If You’re Under Arrest and You See Your Son Get Shot While He’s Evading Arrest Can You Claim IIED?

In Pennsylvania, the answer is “yes.” In the case of Sullivan v. Warminster Township, Carol and Bruce Sullivan brought a lawsuit against Warminster Township on behalf of their son Sean, who had been fatally shot by police on March 31, 2006 when police came to the Sullivan’s home to serve a warrant on Carol for various non-violent misdemeanors. Police called for backup upon learning that Sean was also in the home, as there were also outstanding warrants for his arrest as well. Sean refused to submit to arrest, and eventually attempted to escape through a window in the rear of the house. Sean hit the ground and began running, but was killed when police fired 56 shots. Sean’s mother witnessed this from the police car.

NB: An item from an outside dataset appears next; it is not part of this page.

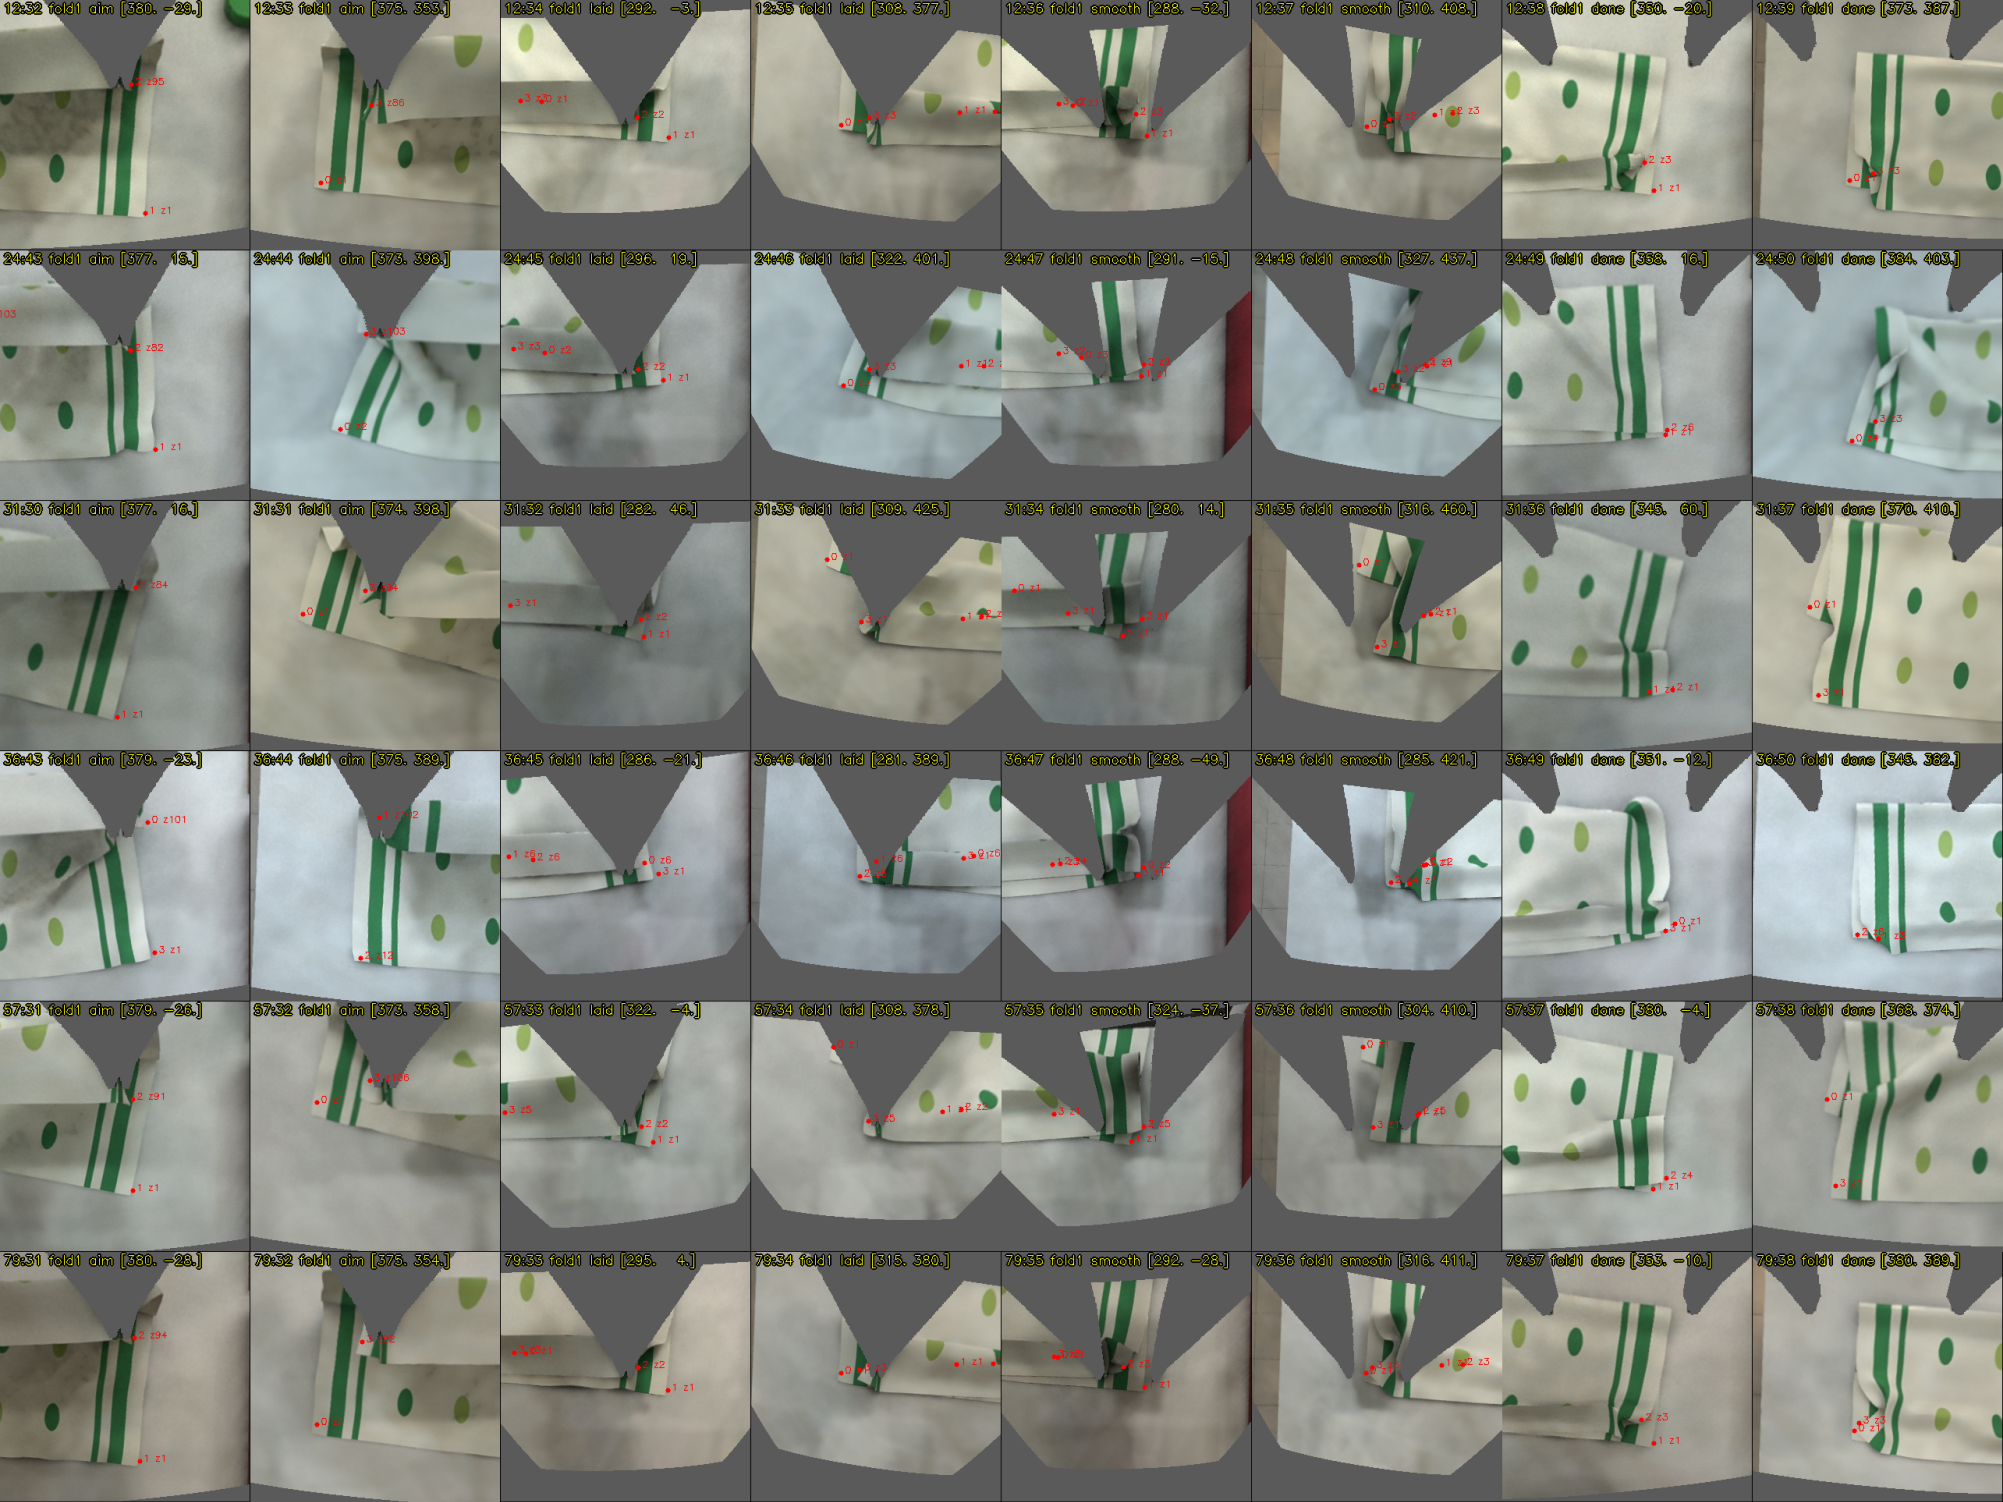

The Sullivans brought a federal lawsuit against the town, the police department and individual officers. One of the claims in the lawsuit was intentional infliction of emotional distress. In interpreting PA law (which had never formally stated that IIED was a viable tort), the federal court was left with the question of whether the tort was available to the Sullivans. The trial court (using 3rd Circuit precedent) adopted the Restatement (Second) of Torts, and held that the claim is available to “parties who witness outrageous conduct directed at close family members” so long as there is evidence of injury.

The question then arose — did Carol Sullivan have evidence of “injury”? The District Court noted that Carol Sullivan had witnessed Sean’s shooting from the police car in which she had been placed after her arrest. The trauma of watching this had caused her to allegedly develop post-traumatic stress disorder as a result. While the town argued that this was not a “physical injury”, as required in the Restatement, the Court disagreed, holding that “injury” is an element of any tort that must be proven with medical evidence. The Court specifically stated, however, that evidence of “physical injury” (as opposed apparently to mere mental trauma) was not required — at least not in the pleading stage. The Sullivan’s IIED claim was allowed to proceed.